The mobile and tablet market can be a money maker for some and a deal breaker for others. For Freescale, it seems to be the latter, with the firm choosing to discontinue its high end i.MX 7 mobile processor line, in favor of lower powered chips aimed more at the internet of things.
Rumors have been swirling for weeks that Freescale would be scaling back on its i.MX roadmap, though the firm itself vehemently denies planning to get rid of the product line entirely.
Communications Manager for Freescale Rob Hatley said the confusion may have resulted from the fact that Freescale recently announced several changes after an “extensive, strategic review of the business,” but said the firm continued to support the i.MX line and see “strong acceptance for this portfolio.”

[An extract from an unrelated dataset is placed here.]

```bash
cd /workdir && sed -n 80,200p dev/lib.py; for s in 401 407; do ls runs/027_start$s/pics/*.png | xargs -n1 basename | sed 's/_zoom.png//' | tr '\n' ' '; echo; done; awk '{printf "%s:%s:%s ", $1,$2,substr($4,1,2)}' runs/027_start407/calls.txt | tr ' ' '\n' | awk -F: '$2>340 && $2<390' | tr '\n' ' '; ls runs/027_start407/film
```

Hatley said Freescale was simply sharpening its focus, but admitted that “unfortunately, there are some employees who will be affected by these changes.”
Freescale itself is not disclosing the specific numbers of layoffs, but a recent report in Israel’s Globes business news said the firm’s local division was laying off “100-200 of its 500 employees.”
Globes said those layoffs were centered around two departments - the DSP department and the multimedia chip department (which includes i.MX 7). Sources have also claimed AMD has hired the team Freescale let go in Israel to take a run at the high end SoC app processor market, though those rumors have yet to be confirmed.
Freescale’s strategy shift does make sense. In an industry already over served with strong ARM processors, there is precious little market to go around for more than just the top players.
Even Texas Instruments recently admitted this by realigning its OMAP strategy, in similar fashion to Freescale.
Development costs for the high end chips run into the tens of millions of dollars for players serving the high end market, which has led to a situation where only around four top players can compete and justify the cost,
Nvidia, Qualcomm, Samsung and Apple have managed to carve out the most lucrative niche of the high powered mobile processing market, leaving smaller players to fight over the scraps.
Freescale also continues to be massively burdened by debt, much of it incurred from the high R&D costs it has needed to try to keep pace.
The firm’s new strategy seems to be a more viable one, honing in on the higher volume, lower price chip market for the Internet of Things.
“Freescale’s i.MX 6 product line has been extremely strong, with a broad array of design wins secured with leading manufacturers across a range of application spaces,” Hatley said.
In short, sometimes you have to amputate a finger to save the hand.
Mobile. It’s a great market to be in if you’re a winner, a terrible market to be in if you’re not.